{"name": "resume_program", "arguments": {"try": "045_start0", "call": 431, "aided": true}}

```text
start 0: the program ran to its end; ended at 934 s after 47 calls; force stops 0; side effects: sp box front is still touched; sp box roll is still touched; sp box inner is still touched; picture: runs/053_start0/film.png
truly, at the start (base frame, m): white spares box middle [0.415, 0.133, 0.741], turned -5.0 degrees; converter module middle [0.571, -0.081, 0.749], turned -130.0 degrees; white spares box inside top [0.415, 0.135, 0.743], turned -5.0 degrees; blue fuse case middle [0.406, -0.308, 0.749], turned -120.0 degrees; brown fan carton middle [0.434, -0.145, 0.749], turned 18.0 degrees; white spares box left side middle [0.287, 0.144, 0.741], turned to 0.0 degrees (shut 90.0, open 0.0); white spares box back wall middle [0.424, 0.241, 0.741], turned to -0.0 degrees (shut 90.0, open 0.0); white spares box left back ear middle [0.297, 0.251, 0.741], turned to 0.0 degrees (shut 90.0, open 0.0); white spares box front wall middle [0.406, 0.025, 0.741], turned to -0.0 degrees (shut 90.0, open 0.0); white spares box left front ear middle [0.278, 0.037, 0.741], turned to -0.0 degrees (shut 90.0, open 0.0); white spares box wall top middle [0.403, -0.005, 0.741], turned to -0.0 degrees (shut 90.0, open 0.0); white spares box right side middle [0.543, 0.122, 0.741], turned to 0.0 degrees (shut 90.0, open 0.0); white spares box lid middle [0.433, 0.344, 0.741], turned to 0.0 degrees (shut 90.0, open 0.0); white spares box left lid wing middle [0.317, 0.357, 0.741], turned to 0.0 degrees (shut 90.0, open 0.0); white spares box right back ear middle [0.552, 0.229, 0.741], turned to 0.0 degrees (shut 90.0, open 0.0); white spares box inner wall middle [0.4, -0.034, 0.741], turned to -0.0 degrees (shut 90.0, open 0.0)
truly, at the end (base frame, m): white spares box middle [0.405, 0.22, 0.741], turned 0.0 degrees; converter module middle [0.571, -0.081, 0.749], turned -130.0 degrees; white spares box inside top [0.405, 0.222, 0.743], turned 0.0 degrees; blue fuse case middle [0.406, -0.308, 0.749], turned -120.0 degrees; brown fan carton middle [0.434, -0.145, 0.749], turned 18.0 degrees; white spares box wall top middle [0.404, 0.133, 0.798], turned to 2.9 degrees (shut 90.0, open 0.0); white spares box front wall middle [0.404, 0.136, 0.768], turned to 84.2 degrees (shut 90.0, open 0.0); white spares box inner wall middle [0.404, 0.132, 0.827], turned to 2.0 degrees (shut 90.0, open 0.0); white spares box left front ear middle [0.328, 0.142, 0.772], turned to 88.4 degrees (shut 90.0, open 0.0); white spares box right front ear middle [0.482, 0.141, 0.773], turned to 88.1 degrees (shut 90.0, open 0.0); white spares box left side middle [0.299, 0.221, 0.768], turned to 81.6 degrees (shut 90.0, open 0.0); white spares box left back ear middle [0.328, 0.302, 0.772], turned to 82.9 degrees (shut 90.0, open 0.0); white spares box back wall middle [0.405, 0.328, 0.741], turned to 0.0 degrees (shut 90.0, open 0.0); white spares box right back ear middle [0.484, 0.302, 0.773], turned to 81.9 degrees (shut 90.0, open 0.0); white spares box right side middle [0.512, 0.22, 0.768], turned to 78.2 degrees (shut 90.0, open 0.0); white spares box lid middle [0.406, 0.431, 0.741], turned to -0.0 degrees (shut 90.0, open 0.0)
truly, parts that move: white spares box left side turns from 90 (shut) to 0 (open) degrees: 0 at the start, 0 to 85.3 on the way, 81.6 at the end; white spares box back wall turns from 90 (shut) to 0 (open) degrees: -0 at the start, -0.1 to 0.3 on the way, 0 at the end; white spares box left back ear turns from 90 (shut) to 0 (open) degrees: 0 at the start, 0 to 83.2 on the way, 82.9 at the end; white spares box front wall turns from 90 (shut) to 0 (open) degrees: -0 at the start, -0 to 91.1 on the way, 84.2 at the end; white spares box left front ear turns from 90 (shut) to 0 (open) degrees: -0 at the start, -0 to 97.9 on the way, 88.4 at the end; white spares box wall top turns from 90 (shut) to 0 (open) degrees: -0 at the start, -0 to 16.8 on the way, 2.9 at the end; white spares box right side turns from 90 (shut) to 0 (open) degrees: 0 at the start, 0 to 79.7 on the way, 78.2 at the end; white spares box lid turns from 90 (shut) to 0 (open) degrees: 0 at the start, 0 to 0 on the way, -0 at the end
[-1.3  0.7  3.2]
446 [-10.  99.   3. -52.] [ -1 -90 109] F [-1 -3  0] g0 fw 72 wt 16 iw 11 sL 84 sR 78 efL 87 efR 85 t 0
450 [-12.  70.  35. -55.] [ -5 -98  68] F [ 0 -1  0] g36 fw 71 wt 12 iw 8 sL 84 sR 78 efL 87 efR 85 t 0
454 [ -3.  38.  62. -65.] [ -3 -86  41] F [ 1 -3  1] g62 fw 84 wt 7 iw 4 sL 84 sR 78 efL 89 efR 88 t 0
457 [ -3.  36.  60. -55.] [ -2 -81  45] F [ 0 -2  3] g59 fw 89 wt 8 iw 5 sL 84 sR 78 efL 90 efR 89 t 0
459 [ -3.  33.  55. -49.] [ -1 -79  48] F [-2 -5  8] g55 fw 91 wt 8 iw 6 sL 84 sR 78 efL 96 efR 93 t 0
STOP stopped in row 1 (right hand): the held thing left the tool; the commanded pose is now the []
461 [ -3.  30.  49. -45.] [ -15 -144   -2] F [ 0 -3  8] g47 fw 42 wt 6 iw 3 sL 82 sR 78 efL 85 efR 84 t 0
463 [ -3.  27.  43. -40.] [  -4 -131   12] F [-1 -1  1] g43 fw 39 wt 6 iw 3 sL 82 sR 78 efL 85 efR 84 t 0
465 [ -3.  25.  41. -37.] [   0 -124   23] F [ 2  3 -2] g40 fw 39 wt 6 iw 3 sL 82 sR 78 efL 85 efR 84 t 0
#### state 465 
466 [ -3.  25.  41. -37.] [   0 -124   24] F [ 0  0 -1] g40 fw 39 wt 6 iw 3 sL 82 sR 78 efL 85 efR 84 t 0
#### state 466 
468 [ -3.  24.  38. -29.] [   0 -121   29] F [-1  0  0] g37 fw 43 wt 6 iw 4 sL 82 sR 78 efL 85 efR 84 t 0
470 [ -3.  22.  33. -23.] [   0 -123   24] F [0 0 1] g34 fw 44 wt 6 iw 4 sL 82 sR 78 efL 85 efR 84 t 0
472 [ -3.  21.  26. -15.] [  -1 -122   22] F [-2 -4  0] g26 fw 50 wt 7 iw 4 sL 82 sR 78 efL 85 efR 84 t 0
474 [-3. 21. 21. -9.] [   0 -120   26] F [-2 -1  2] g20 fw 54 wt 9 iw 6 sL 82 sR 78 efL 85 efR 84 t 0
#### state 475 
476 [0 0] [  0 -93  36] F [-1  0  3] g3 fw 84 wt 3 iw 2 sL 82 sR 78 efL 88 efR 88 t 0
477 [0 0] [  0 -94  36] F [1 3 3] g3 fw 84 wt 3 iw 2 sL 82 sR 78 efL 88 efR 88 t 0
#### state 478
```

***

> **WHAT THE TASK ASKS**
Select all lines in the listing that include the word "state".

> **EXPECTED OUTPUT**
#### state 465 
#### state 466 
#### state 475 
#### state 478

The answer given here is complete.